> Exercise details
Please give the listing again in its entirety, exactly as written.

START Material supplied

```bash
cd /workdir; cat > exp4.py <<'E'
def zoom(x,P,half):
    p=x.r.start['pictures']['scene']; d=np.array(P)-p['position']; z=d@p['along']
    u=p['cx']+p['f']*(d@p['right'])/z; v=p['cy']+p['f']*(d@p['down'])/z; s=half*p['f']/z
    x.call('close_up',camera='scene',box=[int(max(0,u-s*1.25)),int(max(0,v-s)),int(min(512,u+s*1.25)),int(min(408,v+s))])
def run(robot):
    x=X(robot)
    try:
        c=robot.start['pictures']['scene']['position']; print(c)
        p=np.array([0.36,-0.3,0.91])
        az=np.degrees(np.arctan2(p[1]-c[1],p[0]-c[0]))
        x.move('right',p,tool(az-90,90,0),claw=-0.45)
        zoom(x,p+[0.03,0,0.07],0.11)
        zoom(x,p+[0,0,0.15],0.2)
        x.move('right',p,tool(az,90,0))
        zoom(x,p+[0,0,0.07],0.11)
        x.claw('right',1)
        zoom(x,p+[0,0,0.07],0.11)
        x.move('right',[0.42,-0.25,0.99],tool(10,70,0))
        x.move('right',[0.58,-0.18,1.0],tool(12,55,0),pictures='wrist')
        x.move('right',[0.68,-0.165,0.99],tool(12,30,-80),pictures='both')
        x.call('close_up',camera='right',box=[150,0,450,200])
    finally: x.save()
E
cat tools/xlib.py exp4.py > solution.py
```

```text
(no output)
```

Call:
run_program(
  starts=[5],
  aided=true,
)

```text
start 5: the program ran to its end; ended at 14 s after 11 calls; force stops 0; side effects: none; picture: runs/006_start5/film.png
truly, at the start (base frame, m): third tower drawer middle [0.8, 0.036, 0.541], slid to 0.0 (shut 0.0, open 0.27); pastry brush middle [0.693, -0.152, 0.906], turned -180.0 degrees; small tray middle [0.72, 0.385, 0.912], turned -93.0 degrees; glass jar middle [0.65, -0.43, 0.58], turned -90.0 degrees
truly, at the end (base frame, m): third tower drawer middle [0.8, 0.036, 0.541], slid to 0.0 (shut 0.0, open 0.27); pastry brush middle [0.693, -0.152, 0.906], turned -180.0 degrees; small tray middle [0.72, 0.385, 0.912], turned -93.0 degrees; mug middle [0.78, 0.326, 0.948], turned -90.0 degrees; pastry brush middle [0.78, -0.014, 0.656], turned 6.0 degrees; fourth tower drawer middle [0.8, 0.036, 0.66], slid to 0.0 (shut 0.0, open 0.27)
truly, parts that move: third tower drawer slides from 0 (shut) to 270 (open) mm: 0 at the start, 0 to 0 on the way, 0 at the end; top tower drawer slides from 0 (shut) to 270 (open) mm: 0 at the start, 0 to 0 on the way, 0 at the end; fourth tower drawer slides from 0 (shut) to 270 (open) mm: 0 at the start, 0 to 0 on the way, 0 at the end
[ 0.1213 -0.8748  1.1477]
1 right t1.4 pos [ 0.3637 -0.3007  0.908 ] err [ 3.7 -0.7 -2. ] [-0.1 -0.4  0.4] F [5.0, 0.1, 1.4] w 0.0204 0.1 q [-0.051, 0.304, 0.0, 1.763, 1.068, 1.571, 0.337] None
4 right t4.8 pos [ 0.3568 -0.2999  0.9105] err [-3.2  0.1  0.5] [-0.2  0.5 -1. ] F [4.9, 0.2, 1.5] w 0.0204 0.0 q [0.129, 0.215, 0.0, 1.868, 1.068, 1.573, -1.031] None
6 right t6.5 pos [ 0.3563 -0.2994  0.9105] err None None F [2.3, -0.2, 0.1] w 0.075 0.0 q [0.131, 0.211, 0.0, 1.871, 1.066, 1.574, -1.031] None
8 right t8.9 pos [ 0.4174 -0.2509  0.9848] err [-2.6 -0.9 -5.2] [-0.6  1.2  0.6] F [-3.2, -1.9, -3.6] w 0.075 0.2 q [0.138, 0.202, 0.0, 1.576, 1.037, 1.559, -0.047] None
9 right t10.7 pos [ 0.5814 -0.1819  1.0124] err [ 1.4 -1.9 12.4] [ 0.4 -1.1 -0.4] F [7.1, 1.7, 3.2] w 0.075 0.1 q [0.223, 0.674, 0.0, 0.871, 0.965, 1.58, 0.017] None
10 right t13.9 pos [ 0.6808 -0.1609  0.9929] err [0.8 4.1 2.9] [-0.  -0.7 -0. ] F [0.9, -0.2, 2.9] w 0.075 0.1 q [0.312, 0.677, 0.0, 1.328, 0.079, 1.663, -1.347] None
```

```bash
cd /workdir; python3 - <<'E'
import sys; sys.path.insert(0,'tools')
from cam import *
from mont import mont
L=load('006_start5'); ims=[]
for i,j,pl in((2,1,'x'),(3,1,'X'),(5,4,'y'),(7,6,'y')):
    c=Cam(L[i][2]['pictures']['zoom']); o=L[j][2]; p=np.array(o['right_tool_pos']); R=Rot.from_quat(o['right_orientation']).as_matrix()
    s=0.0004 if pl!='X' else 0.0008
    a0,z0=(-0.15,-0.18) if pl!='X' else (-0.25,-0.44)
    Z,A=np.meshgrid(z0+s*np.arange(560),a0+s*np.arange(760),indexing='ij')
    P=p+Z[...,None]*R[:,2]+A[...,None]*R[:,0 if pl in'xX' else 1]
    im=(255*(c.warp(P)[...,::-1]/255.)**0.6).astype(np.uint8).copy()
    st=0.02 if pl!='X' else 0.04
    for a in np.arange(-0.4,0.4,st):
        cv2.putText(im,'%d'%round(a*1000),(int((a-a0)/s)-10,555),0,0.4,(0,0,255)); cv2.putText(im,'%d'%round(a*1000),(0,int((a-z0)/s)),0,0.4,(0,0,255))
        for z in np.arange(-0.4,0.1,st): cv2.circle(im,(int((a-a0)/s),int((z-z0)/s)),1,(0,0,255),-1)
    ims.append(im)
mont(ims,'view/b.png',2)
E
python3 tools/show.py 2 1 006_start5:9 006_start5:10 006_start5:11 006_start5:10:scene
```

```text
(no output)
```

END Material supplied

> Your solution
```bash
cd /workdir; cat > exp4.py <<'E'
def zoom(x,P,half):
    p=x.r.start['pictures']['scene']; d=np.array(P)-p['position']; z=d@p['along']
    u=p['cx']+p['f']*(d@p['right'])/z; v=p['cy']+p['f']*(d@p['down'])/z; s=half*p['f']/z
    x.call('close_up',camera='scene',box=[int(max(0,u-s*1.25)),int(max(0,v-s)),int(min(512,u+s*1.25)),int(min(408,v+s))])
def run(robot):
    x=X(robot)
    try:
        c=robot.start['pictures']['scene']['position']; print(c)
        p=np.array([0.36,-0.3,0.91])
        az=np.degrees(np.arctan2(p[1]-c[1],p[0]-c[0]))
        x.move('right',p,tool(az-90,90,0),claw=-0.45)
        zoom(x,p+[0.03,0,0.07],0.11)
        zoom(x,p+[0,0,0.15],0.2)
        x.move('right',p,tool(az,90,0))
        zoom(x,p+[0,0,0.07],0.11)
        x.claw('right',1)
        zoom(x,p+[0,0,0.07],0.11)
        x.move('right',[0.42,-0.25,0.99],tool(10,70,0))
        x.move('right',[0.58,-0.18,1.0],tool(12,55,0),pictures='wrist')
        x.move('right',[0.68,-0.165,0.99],tool(12,30,-80),pictures='both')
        x.call('close_up',camera='right',box=[150,0,450,200])
    finally: x.save()
E
cat tools/xlib.py exp4.py > solution.py
```

```text
(no output)
```

Call:
run_program(
  starts=[5],
  aided=true,
)

```text
start 5: the program ran to its end; ended at 14 s after 11 calls; force stops 0; side effects: none; picture: runs/006_start5/film.png
truly, at the start (base frame, m): third tower drawer middle [0.8, 0.036, 0.541], slid to 0.0 (shut 0.0, open 0.27); pastry brush middle [0.693, -0.152, 0.906], turned -180.0 degrees; small tray middle [0.72, 0.385, 0.912], turned -93.0 degrees; glass jar middle [0.65, -0.43, 0.58], turned -90.0 degrees
truly, at the end (base frame, m): third tower drawer middle [0.8, 0.036, 0.541], slid to 0.0 (shut 0.0, open 0.27); pastry brush middle [0.693, -0.152, 0.906], turned -180.0 degrees; small tray middle [0.72, 0.385, 0.912], turned -93.0 degrees; mug middle [0.78, 0.326, 0.948], turned -90.0 degrees; pastry brush middle [0.78, -0.014, 0.656], turned 6.0 degrees; fourth tower drawer middle [0.8, 0.036, 0.66], slid to 0.0 (shut 0.0, open 0.27)
truly, parts that move: third tower drawer slides from 0 (shut) to 270 (open) mm: 0 at the start, 0 to 0 on the way, 0 at the end; top tower drawer slides from 0 (shut) to 270 (open) mm: 0 at the start, 0 to 0 on the way, 0 at the end; fourth tower drawer slides from 0 (shut) to 270 (open) mm: 0 at the start, 0 to 0 on the way, 0 at the end
[ 0.1213 -0.8748  1.1477]
1 right t1.4 pos [ 0.3637 -0.3007  0.908 ] err [ 3.7 -0.7 -2. ] [-0.1 -0.4  0.4] F [5.0, 0.1, 1.4] w 0.0204 0.1 q [-0.051, 0.304, 0.0, 1.763, 1.068, 1.571, 0.337] None
4 right t4.8 pos [ 0.3568 -0.2999  0.9105] err [-3.2  0.1  0.5] [-0.2  0.5 -1. ] F [4.9, 0.2, 1.5] w 0.0204 0.0 q [0.129, 0.215, 0.0, 1.868, 1.068, 1.573, -1.031] None
6 right t6.5 pos [ 0.3563 -0.2994  0.9105] err None None F [2.3, -0.2, 0.1] w 0.075 0.0 q [0.131, 0.211, 0.0, 1.871, 1.066, 1.574, -1.031] None
8 right t8.9 pos [ 0.4174 -0.2509  0.9848] err [-2.6 -0.9 -5.2] [-0.6  1.2  0.6] F [-3.2, -1.9, -3.6] w 0.075 0.2 q [0.138, 0.202, 0.0, 1.576, 1.037, 1.559, -0.047] None
9 right t10.7 pos [ 0.5814 -0.1819  1.0124] err [ 1.4 -1.9 12.4] [ 0.4 -1.1 -0.4] F [7.1, 1.7, 3.2] w 0.075 0.1 q [0.223, 0.674, 0.0, 0.871, 0.965, 1.58, 0.017] None
10 right t13.9 pos [ 0.6808 -0.1609  0.9929] err [0.8 4.1 2.9] [-0.  -0.7 -0. ] F [0.9, -0.2, 2.9] w 0.075 0.1 q [0.312, 0.677, 0.0, 1.328, 0.079, 1.663, -1.347] None
```

```bash
cd /workdir; python3 - <<'E'
import sys; sys.path.insert(0,'tools')
from cam import *
from mont import mont
L=load('006_start5'); ims=[]
for i,j,pl in((2,1,'x'),(3,1,'X'),(5,4,'y'),(7,6,'y')):
    c=Cam(L[i][2]['pictures']['zoom']); o=L[j][2]; p=np.array(o['right_tool_pos']); R=Rot.from_quat(o['right_orientation']).as_matrix()
    s=0.0004 if pl!='X' else 0.0008
    a0,z0=(-0.15,-0.18) if pl!='X' else (-0.25,-0.44)
    Z,A=np.meshgrid(z0+s*np.arange(560),a0+s*np.arange(760),indexing='ij')
    P=p+Z[...,None]*R[:,2]+A[...,None]*R[:,0 if pl in'xX' else 1]
    im=(255*(c.warp(P)[...,::-1]/255.)**0.6).astype(np.uint8).copy()
    st=0.02 if pl!='X' else 0.04
    for a in np.arange(-0.4,0.4,st):
        cv2.putText(im,'%d'%round(a*1000),(int((a-a0)/s)-10,555),0,0.4,(0,0,255)); cv2.putText(im,'%d'%round(a*1000),(0,int((a-z0)/s)),0,0.4,(0,0,255))
        for z in np.arange(-0.4,0.1,st): cv2.circle(im,(int((a-a0)/s),int((z-z0)/s)),1,(0,0,255),-1)
    ims.append(im)
mont(ims,'view/b.png',2)
E
python3 tools/show.py 2 1 006_start5:9 006_start5:10 006_start5:11 006_start5:10:scene
```

```text
(no output)
```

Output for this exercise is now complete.